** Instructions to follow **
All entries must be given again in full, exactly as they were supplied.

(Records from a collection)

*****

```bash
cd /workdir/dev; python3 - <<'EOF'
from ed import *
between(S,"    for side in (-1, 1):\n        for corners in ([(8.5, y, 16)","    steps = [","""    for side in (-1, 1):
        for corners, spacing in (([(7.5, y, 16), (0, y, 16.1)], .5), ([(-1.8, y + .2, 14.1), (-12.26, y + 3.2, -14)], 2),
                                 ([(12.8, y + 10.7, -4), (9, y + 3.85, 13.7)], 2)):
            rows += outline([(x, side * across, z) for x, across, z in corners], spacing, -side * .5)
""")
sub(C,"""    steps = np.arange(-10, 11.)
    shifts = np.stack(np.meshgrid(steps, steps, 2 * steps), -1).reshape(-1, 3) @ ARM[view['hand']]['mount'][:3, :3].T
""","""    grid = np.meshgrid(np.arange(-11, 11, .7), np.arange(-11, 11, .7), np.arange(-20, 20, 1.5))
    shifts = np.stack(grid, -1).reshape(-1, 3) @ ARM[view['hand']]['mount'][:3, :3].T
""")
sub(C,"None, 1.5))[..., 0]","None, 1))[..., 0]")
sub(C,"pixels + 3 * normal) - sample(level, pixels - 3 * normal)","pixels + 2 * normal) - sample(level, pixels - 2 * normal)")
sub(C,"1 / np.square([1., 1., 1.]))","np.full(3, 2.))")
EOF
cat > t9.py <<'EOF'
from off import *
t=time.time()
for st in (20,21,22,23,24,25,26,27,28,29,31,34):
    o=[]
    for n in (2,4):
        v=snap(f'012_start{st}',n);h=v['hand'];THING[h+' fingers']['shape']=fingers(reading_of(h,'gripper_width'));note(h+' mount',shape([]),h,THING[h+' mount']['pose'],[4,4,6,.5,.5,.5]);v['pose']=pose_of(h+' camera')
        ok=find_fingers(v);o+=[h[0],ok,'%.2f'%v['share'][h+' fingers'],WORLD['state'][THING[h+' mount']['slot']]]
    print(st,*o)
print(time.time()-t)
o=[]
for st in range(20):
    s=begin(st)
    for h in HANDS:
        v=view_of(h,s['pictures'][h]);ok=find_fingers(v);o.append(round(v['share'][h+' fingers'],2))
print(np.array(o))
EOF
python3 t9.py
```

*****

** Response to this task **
```bash
cd /workdir/dev; python3 - <<'EOF'
from ed import *
between(S,"    for side in (-1, 1):\n        for corners in ([(8.5, y, 16)","    steps = [","""    for side in (-1, 1):
        for corners, spacing in (([(7.5, y, 16), (0, y, 16.1)], .5), ([(-1.8, y + .2, 14.1), (-12.26, y + 3.2, -14)], 2),
                                 ([(12.8, y + 10.7, -4), (9, y + 3.85, 13.7)], 2)):
            rows += outline([(x, side * across, z) for x, across, z in corners], spacing, -side * .5)
""")
sub(C,"""    steps = np.arange(-10, 11.)
    shifts = np.stack(np.meshgrid(steps, steps, 2 * steps), -1).reshape(-1, 3) @ ARM[view['hand']]['mount'][:3, :3].T
""","""    grid = np.meshgrid(np.arange(-11, 11, .7), np.arange(-11, 11, .7), np.arange(-20, 20, 1.5))
    shifts = np.stack(grid, -1).reshape(-1, 3) @ ARM[view['hand']]['mount'][:3, :3].T
""")
sub(C,"None, 1.5))[..., 0]","None, 1))[..., 0]")
sub(C,"pixels + 3 * normal) - sample(level, pixels - 3 * normal)","pixels + 2 * normal) - sample(level, pixels - 2 * normal)")
sub(C,"1 / np.square([1., 1., 1.]))","np.full(3, 2.))")
EOF
cat > t9.py <<'EOF'
from off import *
t=time.time()
for st in (20,21,22,23,24,25,26,27,28,29,31,34):
    o=[]
    for n in (2,4):
        v=snap(f'012_start{st}',n);h=v['hand'];THING[h+' fingers']['shape']=fingers(reading_of(h,'gripper_width'));note(h+' mount',shape([]),h,THING[h+' mount']['pose'],[4,4,6,.5,.5,.5]);v['pose']=pose_of(h+' camera')
        ok=find_fingers(v);o+=[h[0],ok,'%.2f'%v['share'][h+' fingers'],WORLD['state'][THING[h+' mount']['slot']]]
    print(st,*o)
print(time.time()-t)
o=[]
for st in range(20):
    s=begin(st)
    for h in HANDS:
        v=view_of(h,s['pictures'][h]);ok=find_fingers(v);o.append(round(v['share'][h+' fingers'],2))
print(np.array(o))
EOF
python3 t9.py
```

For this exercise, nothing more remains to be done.